Ingo Petz´ „Rasender Stillstand“ ist Geschichtswerk, Gegenwartsanalyse und Menschenrechtshandbuch zugleich – und kommt gerade zur rechten Zeit, um Diktator Lukaschenkas Vision der institutionalisierten Gedächtnislöcher etwas Emanzipatorisches entgegenzusetzen, schreibt unser Autor Marko Martin.
Die neuerliche „Amtseinführung“ des belarussischen Dauer-Herrschers Aljaksandr Lukaschenka Mitte März in Minsk hatte kaum noch internationale Reaktionen hervorgerufen. Fernsehbilder zeigten ein kaltes weiß-blattgoldenes Saal-Ambiente in jenem postsowjetischen Stil, dem auch die über tausend geladenen Gäste entsprachen. Die im Januar dieses Jahres stattgefundene Scheinwahl (außer zwei Zählkandidaten gab es keine wirklichen Oppositionsvertreter) hatte Lukaschenka mit angeblich 86,82 Prozent gewonnen. Massenproteste dagegen hatte es diesmal keine gegeben – im Unterschied zum Sommer 2020, als die ganz offensichtliche Wahlfälschung noch Hunderttausende Belarussen auf die Straßen ihres Landes getrieben hatte.
Mehr als eine historische Hommage
An jene zutiefst friedliche Revolution und ihre grausame Niederschlagung erinnert das aktuelle Buch des renommierten Osteuropa-Publizisten Ingo Petz. „Rasender Stillstand“ ist jedoch keineswegs allein eine historische Hommage, sondern öffnet räumlich und zeitlich weite Räume. Was übrigens weit über den Redaktionsschluss der Drucklegung hinausweist: Wer dieses Buch gelesen hat, wird – auch jenseits des Aufs und Abs medialer Aufmerksamkeits-Konjunktur – einen umfassenderen Blick auf jenes nur scheinbar peripher-abgelegene Belarus bekommen, das in Wirklichkeit ja eng mit seinen Nachbarländern Russland und Ukraine verknüpft ist.

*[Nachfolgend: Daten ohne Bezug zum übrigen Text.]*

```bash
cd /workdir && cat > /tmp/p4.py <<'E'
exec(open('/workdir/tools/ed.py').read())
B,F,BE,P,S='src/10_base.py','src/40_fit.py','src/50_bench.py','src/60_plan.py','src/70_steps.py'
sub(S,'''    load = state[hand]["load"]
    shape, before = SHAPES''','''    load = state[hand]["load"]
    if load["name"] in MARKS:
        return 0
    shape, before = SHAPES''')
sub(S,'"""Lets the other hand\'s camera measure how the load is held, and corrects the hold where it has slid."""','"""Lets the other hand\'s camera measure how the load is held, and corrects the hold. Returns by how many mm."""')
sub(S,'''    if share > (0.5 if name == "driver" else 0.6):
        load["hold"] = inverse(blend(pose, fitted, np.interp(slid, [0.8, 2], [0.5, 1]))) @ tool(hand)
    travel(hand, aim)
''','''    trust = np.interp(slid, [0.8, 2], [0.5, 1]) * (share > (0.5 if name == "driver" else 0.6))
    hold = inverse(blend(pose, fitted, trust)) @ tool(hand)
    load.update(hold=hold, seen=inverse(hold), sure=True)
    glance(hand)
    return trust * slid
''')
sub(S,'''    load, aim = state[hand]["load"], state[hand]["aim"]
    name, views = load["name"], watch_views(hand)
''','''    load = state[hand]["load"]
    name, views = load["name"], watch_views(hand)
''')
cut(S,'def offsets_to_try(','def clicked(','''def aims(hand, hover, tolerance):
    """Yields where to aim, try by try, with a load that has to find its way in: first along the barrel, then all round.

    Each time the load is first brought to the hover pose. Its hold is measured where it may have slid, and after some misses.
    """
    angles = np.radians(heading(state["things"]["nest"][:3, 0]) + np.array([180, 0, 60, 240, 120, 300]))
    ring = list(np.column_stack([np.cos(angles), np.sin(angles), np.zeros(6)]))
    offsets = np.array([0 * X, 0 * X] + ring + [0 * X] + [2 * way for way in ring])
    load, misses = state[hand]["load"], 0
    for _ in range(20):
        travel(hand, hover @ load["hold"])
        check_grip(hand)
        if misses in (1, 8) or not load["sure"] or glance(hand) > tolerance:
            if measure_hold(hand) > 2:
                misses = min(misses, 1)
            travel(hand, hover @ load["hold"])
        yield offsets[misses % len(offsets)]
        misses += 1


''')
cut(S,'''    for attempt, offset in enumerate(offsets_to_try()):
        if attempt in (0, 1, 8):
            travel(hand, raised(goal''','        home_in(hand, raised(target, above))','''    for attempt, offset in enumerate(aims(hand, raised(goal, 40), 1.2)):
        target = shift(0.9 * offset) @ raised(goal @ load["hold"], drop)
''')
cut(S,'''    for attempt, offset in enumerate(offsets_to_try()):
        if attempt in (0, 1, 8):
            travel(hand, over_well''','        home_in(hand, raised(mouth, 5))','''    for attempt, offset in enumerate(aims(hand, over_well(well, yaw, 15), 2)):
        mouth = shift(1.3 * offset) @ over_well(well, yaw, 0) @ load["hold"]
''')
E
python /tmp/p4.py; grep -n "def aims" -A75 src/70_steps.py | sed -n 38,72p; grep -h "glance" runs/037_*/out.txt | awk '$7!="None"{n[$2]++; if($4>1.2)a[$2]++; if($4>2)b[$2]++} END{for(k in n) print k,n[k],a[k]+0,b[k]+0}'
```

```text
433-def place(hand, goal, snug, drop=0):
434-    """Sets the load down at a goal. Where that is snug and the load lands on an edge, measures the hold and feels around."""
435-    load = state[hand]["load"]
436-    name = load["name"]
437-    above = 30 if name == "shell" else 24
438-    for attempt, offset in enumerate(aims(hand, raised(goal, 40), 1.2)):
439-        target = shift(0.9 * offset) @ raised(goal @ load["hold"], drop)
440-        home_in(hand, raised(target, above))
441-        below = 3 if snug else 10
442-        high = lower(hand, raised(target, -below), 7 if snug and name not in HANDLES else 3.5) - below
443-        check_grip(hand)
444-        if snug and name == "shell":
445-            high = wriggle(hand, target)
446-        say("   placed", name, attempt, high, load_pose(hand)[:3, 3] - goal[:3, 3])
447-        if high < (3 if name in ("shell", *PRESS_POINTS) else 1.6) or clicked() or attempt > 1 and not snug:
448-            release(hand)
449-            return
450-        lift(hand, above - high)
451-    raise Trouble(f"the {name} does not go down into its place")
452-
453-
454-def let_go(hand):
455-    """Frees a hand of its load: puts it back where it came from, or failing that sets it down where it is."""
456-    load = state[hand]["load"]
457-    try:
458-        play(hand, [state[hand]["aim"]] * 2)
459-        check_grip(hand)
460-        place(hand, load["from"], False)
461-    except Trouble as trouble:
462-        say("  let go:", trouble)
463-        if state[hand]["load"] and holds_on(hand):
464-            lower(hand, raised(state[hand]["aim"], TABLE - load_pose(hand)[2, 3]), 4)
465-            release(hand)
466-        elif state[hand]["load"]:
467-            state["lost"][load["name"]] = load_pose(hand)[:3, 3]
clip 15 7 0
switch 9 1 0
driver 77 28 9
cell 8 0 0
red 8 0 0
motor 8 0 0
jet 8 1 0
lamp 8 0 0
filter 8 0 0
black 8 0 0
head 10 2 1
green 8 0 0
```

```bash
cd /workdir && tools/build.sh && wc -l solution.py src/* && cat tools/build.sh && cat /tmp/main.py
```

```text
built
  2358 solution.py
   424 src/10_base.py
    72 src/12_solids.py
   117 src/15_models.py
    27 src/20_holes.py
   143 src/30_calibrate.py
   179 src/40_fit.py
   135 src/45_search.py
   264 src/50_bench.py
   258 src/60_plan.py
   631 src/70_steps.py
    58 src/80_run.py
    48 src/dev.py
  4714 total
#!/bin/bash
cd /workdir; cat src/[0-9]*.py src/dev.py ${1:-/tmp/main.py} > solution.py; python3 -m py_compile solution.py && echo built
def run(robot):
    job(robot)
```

Wäre es nämlich, das macht der Autor deutlich, in jenem Sommer 2020 gelungen, den seit 1994 autoritär regierenden Lukaschenka von der Macht zu verdrängen – Belarus hätte sich im Februar 2022 wohl kaum zum Aufmarschgebiet russischer Truppen für die Vollinvasion der Ukraine degradieren lassen. Auch hätte Putin dann in diesem Nachbarland gewiss keine russischen Atomraketen stationiert. Wie es mit Lukaschenka, der seinem Volk längst nur noch die diktatorisch konnotierten Mehltau-Vokabeln „Stabilität, Ruhe, Frieden“ anzubieten vermag, in Zukunft weitergehen wird, ist natürlich völlig offen. Dass Russland sich Belarus, mit dem es bereits durch einen „Unionsvertrag“ verbunden ist, bald offiziell einverleiben wird, schließt Ingo Petz indessen aus, da dem riesigen Nachbarreich vorerst eine wirtschaftliche und militärische Durchdringung zu genügen scheint. Überdies gibt es immer mal wieder Absetzbewegungen des kleinen Despoten vom größeren im Kreml, auf die der Westen jedoch nicht erneut hereinfallen sollte. In der angegriffenen Ukraine wird jedenfalls mit illusionsloser Aufmerksamkeit beobachtet, was sich im nördlichen Nachbarland tut und in welche Richtung(en) sich der dortige „rasende Stillstand“ entwickeln könnte.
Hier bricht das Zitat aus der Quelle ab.